Zulüm yaratan hipokondri (hypochondria persecutoria; lat. persecutio - zulüm), hastanın başkaları tarafından zulüm gördüğüne ve ilgisini çektiğine ikna olduğu bir tür hipokondridir.
Bu bozuklukta hasta, kendisini zehirlemek, enfeksiyon bulaştırmak veya başka bir şekilde zararlı etkilere maruz bırakmak istediklerine dair takıntılı korkular yaşar. Hasta, küçük bile olsa herhangi bir semptomu korkularının doğrulanması olarak yorumlar. Bu belirtilerin, başkalarının kendisine zarar verme amaçlı kasıtlı eylemlerinden kaynaklandığına inanıyor.
Perseküsyon hipokondrisi olan hastalar genellikle zararlı etkilerin neden olduğu iddia edilen çeşitli semptomlarla ilgili şikayetlerle doktorlara başvururlar. Kapsamlı muayene ve tedavi gerektirirler, ancak kötü niyetten şüphelenerek doktorların reçetelerine ve tavsiyelerine güvenmezler. Bu tür hastaların inançlarını düzeltmek neredeyse imkansızdır.

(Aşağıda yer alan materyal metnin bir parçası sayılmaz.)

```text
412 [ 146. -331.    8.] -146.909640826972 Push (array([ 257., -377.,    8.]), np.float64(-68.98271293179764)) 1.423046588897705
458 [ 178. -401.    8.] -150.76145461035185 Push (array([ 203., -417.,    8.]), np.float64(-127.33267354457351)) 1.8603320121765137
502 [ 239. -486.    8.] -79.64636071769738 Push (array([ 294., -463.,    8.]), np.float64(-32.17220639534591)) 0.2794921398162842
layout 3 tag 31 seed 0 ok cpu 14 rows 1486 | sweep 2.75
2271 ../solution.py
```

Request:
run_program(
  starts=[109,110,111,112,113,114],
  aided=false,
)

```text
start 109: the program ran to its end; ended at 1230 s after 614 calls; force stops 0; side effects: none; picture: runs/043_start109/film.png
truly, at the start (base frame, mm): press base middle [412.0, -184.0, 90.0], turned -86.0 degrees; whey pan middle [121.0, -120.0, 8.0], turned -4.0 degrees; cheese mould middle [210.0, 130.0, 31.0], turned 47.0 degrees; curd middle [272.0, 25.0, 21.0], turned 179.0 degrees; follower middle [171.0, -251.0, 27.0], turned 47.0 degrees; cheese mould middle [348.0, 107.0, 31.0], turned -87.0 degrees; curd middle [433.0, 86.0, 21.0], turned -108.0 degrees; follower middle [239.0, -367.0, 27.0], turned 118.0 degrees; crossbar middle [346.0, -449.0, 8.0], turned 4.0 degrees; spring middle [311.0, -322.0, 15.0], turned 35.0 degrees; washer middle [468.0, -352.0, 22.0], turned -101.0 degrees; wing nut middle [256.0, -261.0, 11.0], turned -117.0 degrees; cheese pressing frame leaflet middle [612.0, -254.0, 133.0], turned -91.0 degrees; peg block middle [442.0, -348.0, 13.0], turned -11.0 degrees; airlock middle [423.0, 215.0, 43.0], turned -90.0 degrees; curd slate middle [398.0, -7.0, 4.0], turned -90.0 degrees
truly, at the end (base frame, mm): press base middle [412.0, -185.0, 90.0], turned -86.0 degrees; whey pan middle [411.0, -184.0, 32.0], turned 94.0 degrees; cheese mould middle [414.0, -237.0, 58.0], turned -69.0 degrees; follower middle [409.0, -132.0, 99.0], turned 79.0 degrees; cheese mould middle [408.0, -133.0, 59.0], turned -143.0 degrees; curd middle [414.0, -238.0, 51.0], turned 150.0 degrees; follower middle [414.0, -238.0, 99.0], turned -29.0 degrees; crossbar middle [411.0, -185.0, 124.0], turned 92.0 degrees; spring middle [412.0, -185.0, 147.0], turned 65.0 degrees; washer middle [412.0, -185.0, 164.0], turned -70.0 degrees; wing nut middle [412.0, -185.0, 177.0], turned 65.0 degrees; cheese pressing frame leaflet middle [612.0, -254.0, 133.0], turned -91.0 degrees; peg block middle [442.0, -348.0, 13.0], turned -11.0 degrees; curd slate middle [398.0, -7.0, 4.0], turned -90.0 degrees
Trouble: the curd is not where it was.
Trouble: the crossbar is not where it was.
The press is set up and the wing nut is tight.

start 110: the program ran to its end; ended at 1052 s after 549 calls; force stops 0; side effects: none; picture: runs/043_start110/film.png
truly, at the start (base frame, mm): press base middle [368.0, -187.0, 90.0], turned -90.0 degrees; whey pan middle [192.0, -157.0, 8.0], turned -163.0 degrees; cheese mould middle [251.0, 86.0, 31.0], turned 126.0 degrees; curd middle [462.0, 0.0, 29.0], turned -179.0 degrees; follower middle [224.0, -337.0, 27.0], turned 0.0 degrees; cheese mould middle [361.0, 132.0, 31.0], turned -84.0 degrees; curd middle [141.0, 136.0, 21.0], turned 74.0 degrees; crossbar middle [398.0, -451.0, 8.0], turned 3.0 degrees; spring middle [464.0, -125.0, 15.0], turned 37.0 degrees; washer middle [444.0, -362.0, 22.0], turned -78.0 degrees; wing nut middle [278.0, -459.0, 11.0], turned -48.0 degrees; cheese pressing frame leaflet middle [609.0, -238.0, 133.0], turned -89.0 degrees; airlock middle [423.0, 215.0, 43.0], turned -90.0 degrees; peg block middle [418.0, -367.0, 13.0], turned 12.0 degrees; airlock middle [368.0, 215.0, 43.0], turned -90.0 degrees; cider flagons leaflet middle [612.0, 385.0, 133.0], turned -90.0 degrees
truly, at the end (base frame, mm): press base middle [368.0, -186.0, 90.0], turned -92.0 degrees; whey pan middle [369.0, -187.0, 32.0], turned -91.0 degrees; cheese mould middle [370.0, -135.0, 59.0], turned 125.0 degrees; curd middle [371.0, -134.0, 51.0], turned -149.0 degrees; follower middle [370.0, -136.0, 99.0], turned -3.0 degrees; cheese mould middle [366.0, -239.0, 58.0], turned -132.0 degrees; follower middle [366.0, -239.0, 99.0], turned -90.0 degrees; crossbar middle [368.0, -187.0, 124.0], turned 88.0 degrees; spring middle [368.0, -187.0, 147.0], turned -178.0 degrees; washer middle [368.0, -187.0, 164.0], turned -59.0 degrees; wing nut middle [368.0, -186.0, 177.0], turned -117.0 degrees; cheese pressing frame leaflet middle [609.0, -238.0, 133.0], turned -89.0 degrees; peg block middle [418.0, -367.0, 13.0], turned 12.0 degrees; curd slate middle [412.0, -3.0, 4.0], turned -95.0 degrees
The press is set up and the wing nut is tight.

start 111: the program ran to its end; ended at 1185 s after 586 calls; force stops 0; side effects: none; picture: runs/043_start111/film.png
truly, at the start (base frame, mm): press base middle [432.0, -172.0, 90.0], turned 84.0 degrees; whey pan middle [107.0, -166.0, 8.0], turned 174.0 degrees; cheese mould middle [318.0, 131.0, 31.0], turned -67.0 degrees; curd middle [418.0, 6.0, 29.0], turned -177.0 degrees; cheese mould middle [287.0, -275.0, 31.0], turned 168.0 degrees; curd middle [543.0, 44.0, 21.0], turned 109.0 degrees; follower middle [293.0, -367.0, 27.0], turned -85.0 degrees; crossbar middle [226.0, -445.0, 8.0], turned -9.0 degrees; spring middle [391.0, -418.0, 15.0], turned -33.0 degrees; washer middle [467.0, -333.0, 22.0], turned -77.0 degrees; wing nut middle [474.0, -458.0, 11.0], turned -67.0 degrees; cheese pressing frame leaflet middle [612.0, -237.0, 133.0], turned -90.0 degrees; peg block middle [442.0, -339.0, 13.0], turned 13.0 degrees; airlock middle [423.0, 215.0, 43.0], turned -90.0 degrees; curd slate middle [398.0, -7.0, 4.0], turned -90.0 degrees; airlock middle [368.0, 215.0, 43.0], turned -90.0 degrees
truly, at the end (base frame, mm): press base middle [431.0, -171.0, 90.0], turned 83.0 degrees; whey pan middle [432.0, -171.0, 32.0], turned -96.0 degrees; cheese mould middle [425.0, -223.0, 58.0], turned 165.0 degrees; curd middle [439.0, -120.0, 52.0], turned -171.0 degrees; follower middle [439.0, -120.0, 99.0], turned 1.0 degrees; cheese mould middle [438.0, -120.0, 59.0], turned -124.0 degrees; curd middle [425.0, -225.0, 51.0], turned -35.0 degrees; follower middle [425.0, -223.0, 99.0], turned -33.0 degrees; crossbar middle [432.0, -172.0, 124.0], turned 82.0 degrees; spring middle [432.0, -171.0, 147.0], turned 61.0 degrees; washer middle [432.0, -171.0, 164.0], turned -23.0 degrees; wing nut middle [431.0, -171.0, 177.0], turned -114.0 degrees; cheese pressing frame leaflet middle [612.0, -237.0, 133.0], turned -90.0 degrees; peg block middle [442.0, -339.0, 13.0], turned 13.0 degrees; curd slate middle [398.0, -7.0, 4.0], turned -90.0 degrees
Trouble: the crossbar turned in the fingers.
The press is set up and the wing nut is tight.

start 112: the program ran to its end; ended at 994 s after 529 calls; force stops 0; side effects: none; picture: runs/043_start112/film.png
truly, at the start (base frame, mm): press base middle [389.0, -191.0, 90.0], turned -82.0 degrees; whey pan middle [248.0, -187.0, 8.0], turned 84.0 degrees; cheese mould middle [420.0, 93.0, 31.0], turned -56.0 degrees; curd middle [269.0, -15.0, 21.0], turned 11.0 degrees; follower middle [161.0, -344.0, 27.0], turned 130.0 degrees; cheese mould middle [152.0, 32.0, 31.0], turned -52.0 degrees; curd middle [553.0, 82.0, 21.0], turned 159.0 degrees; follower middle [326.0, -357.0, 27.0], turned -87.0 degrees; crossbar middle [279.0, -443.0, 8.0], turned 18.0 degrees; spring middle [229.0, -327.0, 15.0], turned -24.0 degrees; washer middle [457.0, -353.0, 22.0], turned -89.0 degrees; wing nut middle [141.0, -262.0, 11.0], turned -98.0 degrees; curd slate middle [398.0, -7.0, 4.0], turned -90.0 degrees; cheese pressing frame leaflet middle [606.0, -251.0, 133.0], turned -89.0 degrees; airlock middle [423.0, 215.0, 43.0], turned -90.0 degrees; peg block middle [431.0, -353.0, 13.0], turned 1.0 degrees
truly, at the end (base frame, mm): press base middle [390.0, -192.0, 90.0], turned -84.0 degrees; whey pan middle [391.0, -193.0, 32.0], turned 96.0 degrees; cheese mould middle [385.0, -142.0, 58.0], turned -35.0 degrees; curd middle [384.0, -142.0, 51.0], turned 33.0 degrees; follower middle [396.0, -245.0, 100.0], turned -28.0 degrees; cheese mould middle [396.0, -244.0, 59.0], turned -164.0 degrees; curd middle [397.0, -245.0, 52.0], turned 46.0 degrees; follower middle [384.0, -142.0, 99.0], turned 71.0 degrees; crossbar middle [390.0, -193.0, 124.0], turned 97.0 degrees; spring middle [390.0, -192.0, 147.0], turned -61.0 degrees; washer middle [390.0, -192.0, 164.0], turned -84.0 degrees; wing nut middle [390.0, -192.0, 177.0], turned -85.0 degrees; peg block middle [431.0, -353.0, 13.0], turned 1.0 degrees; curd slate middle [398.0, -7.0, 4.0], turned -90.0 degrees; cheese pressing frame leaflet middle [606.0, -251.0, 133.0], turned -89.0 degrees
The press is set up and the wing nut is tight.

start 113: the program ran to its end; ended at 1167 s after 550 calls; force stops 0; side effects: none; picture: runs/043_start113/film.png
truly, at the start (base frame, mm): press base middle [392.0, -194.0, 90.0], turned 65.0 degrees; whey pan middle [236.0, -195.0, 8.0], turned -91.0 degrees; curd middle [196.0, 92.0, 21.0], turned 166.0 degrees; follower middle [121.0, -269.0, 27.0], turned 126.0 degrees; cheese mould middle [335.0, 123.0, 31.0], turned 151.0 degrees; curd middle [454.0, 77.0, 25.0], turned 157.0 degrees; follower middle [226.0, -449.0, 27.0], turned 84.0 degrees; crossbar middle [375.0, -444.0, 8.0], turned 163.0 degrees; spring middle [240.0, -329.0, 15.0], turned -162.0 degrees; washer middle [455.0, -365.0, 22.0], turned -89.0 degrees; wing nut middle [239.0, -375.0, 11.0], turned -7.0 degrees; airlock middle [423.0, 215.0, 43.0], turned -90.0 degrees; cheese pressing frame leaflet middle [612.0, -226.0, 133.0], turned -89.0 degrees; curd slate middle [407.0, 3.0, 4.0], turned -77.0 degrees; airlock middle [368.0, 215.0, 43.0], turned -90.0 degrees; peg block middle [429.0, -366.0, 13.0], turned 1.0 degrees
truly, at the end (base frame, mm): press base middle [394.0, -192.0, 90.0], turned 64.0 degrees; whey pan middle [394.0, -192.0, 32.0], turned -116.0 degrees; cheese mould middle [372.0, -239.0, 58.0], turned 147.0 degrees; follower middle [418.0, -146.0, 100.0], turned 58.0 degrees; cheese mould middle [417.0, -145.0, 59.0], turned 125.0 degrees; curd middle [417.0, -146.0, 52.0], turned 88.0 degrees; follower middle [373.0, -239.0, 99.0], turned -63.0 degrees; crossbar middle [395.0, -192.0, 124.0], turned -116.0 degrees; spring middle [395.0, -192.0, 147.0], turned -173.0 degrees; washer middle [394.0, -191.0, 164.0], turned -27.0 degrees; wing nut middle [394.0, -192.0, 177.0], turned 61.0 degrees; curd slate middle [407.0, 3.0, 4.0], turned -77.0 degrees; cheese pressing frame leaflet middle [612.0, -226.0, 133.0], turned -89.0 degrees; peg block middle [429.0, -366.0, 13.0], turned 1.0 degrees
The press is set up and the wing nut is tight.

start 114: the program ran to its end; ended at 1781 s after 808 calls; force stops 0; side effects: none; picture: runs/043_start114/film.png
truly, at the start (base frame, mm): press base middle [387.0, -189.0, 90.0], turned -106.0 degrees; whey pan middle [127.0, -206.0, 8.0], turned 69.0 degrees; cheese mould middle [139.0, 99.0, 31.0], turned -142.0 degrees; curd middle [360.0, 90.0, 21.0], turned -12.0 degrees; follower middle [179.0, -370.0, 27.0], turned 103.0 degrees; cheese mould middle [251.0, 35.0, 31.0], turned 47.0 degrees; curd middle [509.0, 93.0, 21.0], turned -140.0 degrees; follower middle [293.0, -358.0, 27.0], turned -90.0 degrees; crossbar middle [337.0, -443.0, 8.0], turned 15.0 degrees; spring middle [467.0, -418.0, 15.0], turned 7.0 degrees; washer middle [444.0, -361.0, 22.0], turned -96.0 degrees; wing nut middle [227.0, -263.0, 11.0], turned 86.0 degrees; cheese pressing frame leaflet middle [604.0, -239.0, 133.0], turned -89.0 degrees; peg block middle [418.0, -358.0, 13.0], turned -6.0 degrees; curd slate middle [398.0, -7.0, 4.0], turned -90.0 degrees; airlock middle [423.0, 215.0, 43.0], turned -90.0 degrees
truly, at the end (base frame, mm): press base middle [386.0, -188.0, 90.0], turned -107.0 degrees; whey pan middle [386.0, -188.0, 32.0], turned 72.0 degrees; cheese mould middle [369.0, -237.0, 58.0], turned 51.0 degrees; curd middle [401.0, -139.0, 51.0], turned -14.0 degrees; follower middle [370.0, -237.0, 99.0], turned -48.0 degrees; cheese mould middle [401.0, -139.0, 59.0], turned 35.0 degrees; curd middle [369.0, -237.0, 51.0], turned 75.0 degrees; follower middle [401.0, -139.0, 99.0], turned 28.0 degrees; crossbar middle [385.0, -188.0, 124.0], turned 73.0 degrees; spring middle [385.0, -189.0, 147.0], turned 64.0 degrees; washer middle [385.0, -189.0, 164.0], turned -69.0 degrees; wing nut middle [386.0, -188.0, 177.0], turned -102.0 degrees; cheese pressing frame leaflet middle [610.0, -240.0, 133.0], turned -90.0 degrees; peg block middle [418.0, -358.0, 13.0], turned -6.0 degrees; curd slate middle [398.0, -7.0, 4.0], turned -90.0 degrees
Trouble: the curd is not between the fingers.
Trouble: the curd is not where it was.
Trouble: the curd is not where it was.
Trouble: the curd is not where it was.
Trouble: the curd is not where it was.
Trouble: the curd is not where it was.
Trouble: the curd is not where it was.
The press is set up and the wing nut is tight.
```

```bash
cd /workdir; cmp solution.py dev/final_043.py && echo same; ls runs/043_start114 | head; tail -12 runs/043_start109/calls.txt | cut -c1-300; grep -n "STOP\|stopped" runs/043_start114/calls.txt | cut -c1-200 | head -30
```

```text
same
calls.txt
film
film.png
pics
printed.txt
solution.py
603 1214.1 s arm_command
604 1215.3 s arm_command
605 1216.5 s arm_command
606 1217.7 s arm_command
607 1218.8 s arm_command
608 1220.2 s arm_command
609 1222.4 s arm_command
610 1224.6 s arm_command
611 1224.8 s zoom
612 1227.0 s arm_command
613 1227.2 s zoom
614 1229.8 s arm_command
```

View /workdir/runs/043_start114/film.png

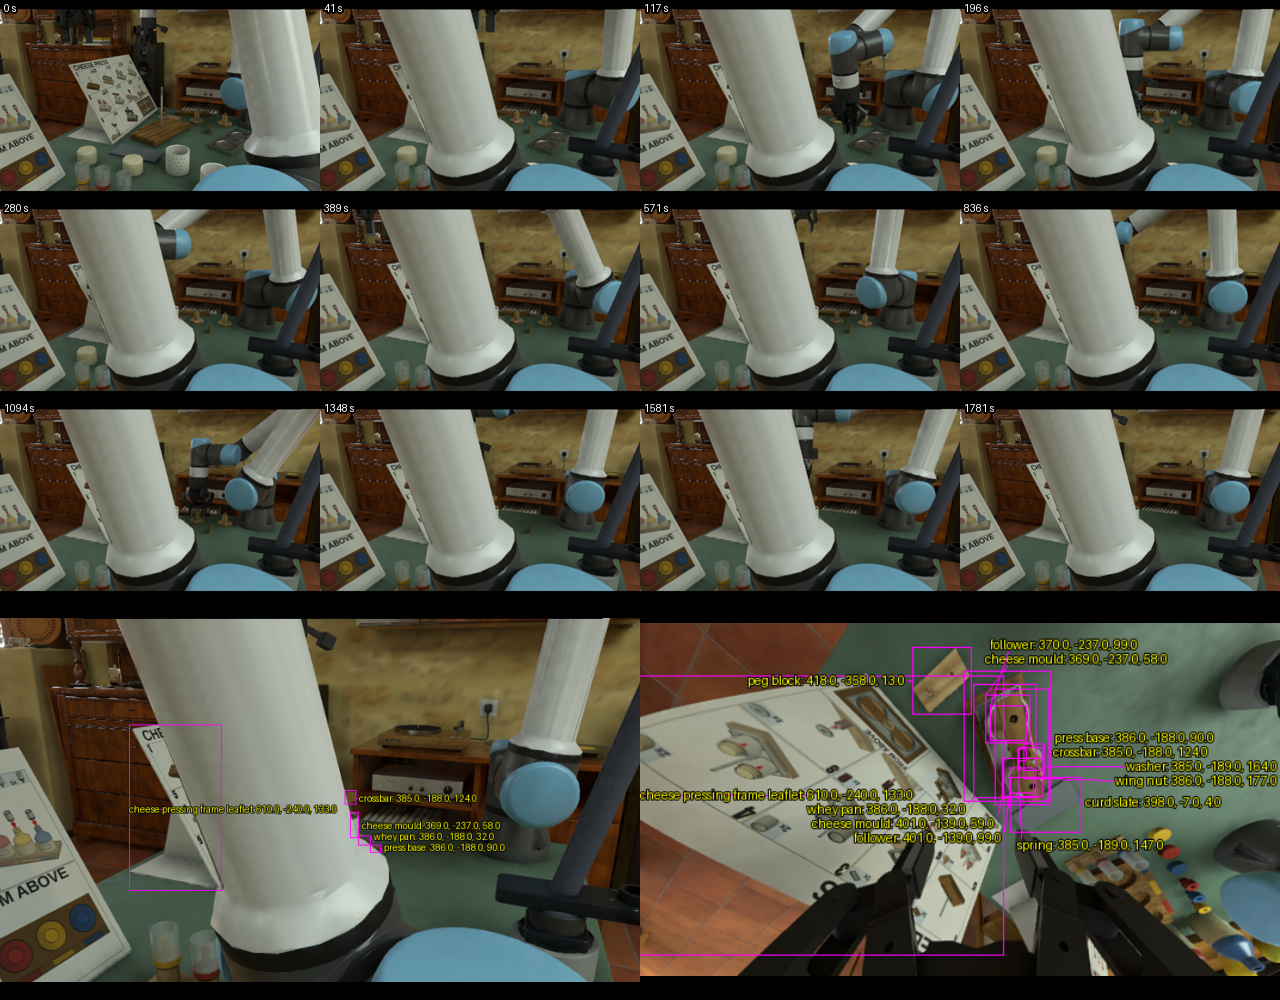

Kalıcı hipokondrinin tedavisi psikoterapiyi ve gerekirse antipsikotik ve antidepresan ilaçlarla ilaç tedavisini içerir. Hastayla güvene dayalı bir ilişki kurmak ve onun sanrısal fikirlerini sürekli olarak çürütmek önemlidir. Yeterli tedavi ile prognoz nispeten olumlu olabilir.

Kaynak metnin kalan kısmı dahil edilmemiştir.